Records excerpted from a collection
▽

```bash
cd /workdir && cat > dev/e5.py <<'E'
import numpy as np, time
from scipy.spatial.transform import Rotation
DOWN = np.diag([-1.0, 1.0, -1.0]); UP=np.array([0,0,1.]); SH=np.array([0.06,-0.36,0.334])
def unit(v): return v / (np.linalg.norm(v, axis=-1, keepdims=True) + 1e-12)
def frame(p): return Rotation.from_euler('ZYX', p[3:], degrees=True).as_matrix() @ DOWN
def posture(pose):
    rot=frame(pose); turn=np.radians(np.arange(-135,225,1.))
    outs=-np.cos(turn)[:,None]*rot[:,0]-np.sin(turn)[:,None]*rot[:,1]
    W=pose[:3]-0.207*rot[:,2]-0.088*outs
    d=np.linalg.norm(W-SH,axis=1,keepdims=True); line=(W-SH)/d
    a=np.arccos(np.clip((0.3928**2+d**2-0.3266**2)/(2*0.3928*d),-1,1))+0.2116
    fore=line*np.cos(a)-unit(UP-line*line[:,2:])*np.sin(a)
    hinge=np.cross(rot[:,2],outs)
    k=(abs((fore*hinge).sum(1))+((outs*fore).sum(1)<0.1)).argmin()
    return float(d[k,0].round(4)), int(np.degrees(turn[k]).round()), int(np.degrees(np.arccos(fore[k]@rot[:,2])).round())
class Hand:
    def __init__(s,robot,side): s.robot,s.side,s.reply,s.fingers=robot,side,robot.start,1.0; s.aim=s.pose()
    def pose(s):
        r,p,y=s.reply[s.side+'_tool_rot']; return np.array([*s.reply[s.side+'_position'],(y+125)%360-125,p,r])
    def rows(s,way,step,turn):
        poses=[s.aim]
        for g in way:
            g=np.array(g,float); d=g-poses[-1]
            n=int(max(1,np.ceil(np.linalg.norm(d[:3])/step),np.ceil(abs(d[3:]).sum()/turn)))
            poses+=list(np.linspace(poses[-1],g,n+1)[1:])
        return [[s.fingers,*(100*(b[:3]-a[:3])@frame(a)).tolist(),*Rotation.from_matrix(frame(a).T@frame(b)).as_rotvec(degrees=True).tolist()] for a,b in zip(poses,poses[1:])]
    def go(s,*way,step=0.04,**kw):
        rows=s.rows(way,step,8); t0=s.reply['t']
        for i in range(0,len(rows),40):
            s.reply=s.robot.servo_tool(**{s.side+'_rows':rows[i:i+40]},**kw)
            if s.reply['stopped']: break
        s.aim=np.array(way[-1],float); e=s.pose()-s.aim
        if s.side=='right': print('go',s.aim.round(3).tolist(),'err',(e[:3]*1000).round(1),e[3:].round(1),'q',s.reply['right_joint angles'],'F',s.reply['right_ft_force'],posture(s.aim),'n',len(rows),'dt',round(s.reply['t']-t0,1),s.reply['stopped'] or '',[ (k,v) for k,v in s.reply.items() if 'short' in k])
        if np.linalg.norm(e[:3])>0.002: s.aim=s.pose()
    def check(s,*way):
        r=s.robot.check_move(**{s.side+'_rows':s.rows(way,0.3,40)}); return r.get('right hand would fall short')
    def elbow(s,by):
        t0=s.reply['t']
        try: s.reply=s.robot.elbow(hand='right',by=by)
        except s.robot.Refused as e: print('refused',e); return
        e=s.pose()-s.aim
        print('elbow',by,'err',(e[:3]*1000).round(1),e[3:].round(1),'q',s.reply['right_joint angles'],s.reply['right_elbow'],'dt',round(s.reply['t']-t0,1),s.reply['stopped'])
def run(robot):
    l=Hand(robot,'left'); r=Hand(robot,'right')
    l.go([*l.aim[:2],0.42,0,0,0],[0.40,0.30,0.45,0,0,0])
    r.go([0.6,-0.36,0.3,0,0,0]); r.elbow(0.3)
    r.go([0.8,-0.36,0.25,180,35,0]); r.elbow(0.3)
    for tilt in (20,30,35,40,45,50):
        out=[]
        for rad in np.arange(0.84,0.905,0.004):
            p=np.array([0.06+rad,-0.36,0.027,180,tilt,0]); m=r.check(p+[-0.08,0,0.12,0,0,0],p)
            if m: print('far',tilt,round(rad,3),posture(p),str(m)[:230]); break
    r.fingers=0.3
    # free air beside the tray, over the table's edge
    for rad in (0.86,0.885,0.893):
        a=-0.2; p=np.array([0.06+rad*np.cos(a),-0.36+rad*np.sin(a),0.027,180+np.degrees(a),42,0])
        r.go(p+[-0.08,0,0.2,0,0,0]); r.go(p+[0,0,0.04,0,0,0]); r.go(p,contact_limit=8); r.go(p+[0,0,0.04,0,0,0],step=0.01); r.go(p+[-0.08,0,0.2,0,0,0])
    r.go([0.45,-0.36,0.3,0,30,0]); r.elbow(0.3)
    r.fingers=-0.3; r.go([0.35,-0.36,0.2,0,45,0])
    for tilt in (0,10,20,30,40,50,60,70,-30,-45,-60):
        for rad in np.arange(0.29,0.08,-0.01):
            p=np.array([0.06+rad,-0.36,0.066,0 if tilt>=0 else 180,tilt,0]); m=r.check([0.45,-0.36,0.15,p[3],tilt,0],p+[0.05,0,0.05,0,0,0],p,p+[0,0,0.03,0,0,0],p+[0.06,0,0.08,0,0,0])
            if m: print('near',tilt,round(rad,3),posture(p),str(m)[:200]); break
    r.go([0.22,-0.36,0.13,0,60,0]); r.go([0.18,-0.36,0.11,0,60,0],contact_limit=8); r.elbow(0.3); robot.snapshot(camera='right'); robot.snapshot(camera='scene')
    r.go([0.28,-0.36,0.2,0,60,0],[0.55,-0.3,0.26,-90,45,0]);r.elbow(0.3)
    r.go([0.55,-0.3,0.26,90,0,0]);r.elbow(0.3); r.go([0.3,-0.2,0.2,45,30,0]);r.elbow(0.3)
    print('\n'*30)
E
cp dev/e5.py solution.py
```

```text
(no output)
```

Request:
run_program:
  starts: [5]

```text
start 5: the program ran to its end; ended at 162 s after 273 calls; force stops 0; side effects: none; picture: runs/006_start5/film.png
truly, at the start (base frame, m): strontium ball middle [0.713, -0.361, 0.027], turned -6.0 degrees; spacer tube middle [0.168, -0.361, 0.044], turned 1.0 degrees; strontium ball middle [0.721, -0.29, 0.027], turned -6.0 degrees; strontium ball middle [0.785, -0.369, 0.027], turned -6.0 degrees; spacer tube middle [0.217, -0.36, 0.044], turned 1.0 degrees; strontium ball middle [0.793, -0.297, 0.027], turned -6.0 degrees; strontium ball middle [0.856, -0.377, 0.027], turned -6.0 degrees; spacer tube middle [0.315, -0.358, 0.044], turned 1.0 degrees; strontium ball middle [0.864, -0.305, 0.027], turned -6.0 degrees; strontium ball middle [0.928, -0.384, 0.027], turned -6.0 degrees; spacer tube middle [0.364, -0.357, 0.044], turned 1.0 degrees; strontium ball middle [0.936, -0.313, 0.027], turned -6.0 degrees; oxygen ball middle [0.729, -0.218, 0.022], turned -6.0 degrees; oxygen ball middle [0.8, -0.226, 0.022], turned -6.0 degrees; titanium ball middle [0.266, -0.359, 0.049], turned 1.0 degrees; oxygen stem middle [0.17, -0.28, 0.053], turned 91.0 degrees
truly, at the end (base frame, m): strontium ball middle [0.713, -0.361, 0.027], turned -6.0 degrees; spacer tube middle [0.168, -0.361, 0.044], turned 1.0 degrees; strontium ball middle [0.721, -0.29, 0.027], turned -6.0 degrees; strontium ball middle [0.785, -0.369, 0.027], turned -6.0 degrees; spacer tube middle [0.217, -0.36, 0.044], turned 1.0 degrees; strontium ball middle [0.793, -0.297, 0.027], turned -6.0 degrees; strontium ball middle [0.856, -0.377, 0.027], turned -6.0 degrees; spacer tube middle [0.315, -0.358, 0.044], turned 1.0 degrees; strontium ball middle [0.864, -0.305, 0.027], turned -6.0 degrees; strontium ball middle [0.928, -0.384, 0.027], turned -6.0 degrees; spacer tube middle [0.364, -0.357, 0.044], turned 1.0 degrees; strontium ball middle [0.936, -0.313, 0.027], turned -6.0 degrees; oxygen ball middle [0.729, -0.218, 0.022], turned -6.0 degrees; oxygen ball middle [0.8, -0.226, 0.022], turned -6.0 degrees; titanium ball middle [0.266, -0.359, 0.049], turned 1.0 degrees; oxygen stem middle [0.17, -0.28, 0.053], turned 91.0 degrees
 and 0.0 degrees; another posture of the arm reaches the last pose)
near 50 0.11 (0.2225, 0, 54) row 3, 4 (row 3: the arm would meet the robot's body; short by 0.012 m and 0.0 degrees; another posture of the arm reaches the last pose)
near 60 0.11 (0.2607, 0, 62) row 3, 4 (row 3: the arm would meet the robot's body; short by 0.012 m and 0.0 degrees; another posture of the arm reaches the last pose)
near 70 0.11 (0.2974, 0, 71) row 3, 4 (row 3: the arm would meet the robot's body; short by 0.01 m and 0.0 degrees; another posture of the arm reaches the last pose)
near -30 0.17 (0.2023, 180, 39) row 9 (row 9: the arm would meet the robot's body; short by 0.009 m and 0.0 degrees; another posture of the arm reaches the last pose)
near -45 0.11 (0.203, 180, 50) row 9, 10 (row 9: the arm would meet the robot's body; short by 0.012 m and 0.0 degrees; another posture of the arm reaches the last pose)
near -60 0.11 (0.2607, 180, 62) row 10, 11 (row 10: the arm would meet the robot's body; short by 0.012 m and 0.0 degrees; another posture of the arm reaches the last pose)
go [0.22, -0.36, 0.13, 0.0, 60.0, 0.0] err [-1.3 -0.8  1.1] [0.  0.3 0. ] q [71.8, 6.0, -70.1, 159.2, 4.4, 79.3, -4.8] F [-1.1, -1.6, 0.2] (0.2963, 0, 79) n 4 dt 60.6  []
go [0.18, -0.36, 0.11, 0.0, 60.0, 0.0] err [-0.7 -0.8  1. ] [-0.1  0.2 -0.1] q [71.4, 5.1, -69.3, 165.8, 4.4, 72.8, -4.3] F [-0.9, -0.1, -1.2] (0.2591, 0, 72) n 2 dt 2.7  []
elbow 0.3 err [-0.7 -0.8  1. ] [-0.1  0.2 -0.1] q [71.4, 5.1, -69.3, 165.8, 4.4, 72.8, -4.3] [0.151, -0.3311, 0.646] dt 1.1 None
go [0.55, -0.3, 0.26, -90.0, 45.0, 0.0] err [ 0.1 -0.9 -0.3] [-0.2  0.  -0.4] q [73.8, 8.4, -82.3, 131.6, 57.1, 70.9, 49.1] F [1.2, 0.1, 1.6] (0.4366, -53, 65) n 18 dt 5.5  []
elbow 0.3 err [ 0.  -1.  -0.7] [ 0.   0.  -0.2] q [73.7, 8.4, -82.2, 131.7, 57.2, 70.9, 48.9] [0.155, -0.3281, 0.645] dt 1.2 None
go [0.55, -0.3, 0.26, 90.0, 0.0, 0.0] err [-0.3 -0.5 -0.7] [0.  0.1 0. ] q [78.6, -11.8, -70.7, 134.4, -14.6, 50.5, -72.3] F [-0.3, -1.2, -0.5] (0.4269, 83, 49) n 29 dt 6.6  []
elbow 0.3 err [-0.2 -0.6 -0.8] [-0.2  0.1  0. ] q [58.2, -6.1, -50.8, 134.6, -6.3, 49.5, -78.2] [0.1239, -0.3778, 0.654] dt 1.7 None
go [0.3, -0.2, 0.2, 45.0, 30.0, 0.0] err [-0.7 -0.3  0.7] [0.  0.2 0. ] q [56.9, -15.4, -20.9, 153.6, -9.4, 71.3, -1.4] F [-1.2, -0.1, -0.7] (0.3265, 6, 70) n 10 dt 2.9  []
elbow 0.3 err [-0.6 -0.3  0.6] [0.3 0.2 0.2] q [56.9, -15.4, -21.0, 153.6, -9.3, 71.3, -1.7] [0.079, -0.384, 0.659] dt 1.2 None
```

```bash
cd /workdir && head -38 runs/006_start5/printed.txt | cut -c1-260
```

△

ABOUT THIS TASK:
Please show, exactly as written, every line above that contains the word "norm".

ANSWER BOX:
def unit(v): return v / (np.linalg.norm(v, axis=-1, keepdims=True) + 1e-12)
    d=np.linalg.norm(W-SH,axis=1,keepdims=True); line=(W-SH)/d
            n=int(max(1,np.ceil(np.linalg.norm(d[:3])/step),np.ceil(abs(d[3:]).sum()/turn)))
        if np.linalg.norm(e[:3])>0.002: s.aim=s.pose()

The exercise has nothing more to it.